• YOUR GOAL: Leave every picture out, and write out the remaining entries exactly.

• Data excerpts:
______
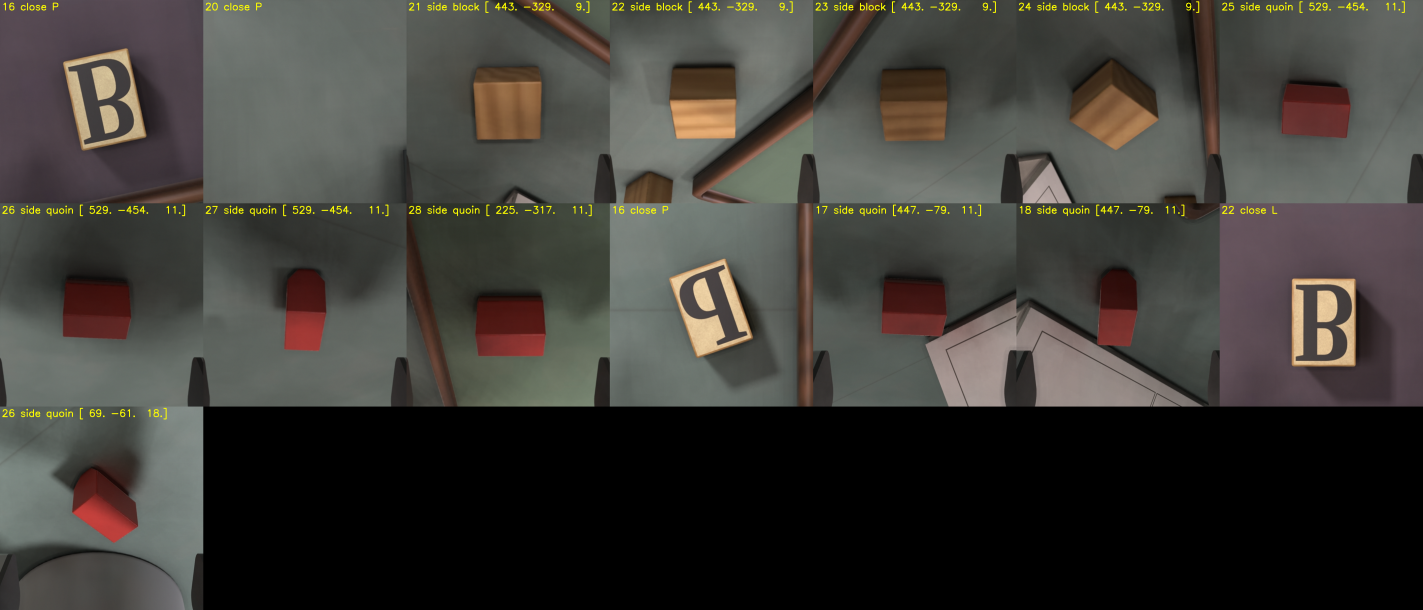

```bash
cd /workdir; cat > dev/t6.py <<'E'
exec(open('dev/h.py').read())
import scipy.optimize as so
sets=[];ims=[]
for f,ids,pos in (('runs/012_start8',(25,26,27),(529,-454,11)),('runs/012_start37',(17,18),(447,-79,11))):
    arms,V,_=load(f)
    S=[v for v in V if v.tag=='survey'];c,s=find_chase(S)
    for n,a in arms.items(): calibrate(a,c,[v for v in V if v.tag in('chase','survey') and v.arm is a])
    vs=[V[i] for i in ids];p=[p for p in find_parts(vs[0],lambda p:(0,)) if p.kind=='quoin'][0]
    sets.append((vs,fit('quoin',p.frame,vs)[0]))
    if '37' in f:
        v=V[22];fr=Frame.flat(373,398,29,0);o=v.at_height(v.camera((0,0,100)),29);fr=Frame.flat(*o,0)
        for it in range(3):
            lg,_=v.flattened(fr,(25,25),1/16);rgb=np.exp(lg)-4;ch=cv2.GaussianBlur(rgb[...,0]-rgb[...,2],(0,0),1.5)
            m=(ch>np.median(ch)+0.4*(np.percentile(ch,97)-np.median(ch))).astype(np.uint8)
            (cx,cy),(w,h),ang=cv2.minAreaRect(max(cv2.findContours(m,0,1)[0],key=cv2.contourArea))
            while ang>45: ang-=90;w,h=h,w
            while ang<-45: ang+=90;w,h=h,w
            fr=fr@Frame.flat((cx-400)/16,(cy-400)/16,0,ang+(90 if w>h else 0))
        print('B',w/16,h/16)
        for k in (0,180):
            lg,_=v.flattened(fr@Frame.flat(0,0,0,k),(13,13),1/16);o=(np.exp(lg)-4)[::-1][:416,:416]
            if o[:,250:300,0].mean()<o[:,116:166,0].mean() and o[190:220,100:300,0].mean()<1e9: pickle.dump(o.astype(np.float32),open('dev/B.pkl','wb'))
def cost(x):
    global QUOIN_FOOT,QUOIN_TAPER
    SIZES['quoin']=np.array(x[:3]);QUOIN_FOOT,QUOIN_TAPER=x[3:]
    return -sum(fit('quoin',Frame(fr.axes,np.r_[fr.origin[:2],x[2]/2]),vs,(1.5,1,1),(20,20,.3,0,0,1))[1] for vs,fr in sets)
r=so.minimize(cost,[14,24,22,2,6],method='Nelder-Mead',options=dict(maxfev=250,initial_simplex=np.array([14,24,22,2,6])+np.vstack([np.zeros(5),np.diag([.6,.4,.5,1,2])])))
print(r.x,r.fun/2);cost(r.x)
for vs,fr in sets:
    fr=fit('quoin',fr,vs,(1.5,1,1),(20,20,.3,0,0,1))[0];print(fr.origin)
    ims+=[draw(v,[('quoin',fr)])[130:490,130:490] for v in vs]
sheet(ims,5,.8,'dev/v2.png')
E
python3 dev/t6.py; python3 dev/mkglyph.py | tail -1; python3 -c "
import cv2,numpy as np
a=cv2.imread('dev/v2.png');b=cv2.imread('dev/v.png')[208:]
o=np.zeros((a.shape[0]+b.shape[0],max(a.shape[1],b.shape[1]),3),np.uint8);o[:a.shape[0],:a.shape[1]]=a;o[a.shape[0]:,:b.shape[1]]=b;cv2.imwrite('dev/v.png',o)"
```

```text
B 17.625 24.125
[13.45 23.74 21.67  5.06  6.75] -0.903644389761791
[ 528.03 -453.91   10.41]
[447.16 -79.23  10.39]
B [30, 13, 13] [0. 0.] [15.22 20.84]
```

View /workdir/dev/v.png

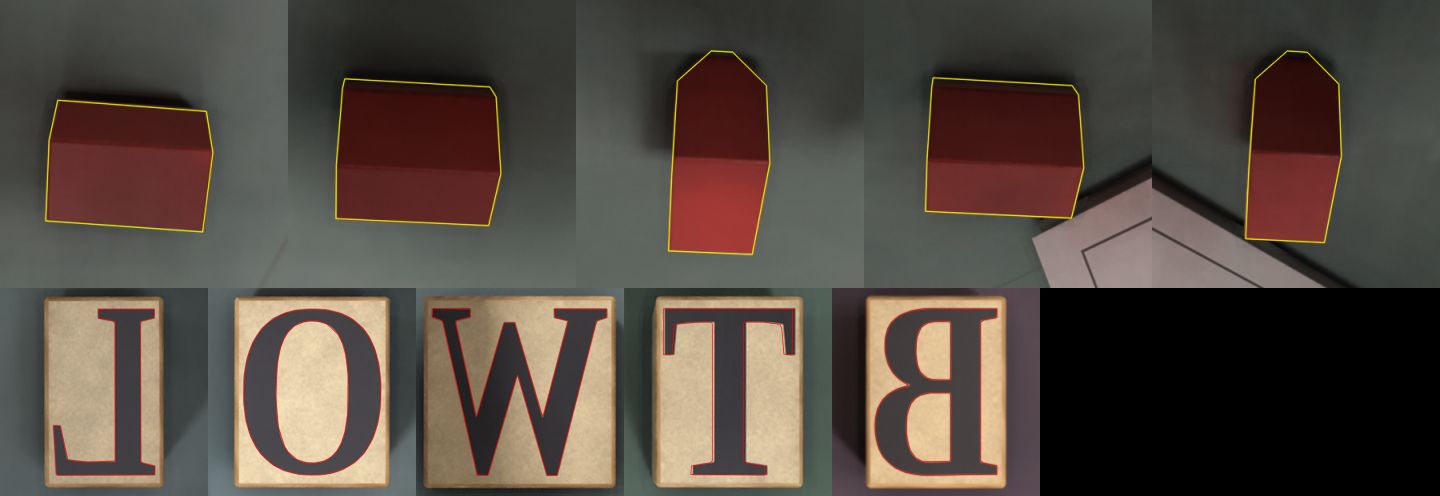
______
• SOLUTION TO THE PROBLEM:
```bash
cd /workdir; cat > dev/t6.py <<'E'
exec(open('dev/h.py').read())
import scipy.optimize as so
sets=[];ims=[]
for f,ids,pos in (('runs/012_start8',(25,26,27),(529,-454,11)),('runs/012_start37',(17,18),(447,-79,11))):
    arms,V,_=load(f)
    S=[v for v in V if v.tag=='survey'];c,s=find_chase(S)
    for n,a in arms.items(): calibrate(a,c,[v for v in V if v.tag in('chase','survey') and v.arm is a])
    vs=[V[i] for i in ids];p=[p for p in find_parts(vs[0],lambda p:(0,)) if p.kind=='quoin'][0]
    sets.append((vs,fit('quoin',p.frame,vs)[0]))
    if '37' in f:
        v=V[22];fr=Frame.flat(373,398,29,0);o=v.at_height(v.camera((0,0,100)),29);fr=Frame.flat(*o,0)
        for it in range(3):
            lg,_=v.flattened(fr,(25,25),1/16);rgb=np.exp(lg)-4;ch=cv2.GaussianBlur(rgb[...,0]-rgb[...,2],(0,0),1.5)
            m=(ch>np.median(ch)+0.4*(np.percentile(ch,97)-np.median(ch))).astype(np.uint8)
            (cx,cy),(w,h),ang=cv2.minAreaRect(max(cv2.findContours(m,0,1)[0],key=cv2.contourArea))
            while ang>45: ang-=90;w,h=h,w
            while ang<-45: ang+=90;w,h=h,w
            fr=fr@Frame.flat((cx-400)/16,(cy-400)/16,0,ang+(90 if w>h else 0))
        print('B',w/16,h/16)
        for k in (0,180):
            lg,_=v.flattened(fr@Frame.flat(0,0,0,k),(13,13),1/16);o=(np.exp(lg)-4)[::-1][:416,:416]
            if o[:,250:300,0].mean()<o[:,116:166,0].mean() and o[190:220,100:300,0].mean()<1e9: pickle.dump(o.astype(np.float32),open('dev/B.pkl','wb'))
def cost(x):
    global QUOIN_FOOT,QUOIN_TAPER
    SIZES['quoin']=np.array(x[:3]);QUOIN_FOOT,QUOIN_TAPER=x[3:]
    return -sum(fit('quoin',Frame(fr.axes,np.r_[fr.origin[:2],x[2]/2]),vs,(1.5,1,1),(20,20,.3,0,0,1))[1] for vs,fr in sets)
r=so.minimize(cost,[14,24,22,2,6],method='Nelder-Mead',options=dict(maxfev=250,initial_simplex=np.array([14,24,22,2,6])+np.vstack([np.zeros(5),np.diag([.6,.4,.5,1,2])])))
print(r.x,r.fun/2);cost(r.x)
for vs,fr in sets:
    fr=fit('quoin',fr,vs,(1.5,1,1),(20,20,.3,0,0,1))[0];print(fr.origin)
    ims+=[draw(v,[('quoin',fr)])[130:490,130:490] for v in vs]
sheet(ims,5,.8,'dev/v2.png')
E
python3 dev/t6.py; python3 dev/mkglyph.py | tail -1; python3 -c "
import cv2,numpy as np
a=cv2.imread('dev/v2.png');b=cv2.imread('dev/v.png')[208:]
o=np.zeros((a.shape[0]+b.shape[0],max(a.shape[1],b.shape[1]),3),np.uint8);o[:a.shape[0],:a.shape[1]]=a;o[a.shape[0]:,:b.shape[1]]=b;cv2.imwrite('dev/v.png',o)"
```

```text
B 17.625 24.125
[13.45 23.74 21.67  5.06  6.75] -0.903644389761791
[ 528.03 -453.91   10.41]
[447.16 -79.23  10.39]
B [30, 13, 13] [0. 0.] [15.22 20.84]
```

View /workdir/dev/v.png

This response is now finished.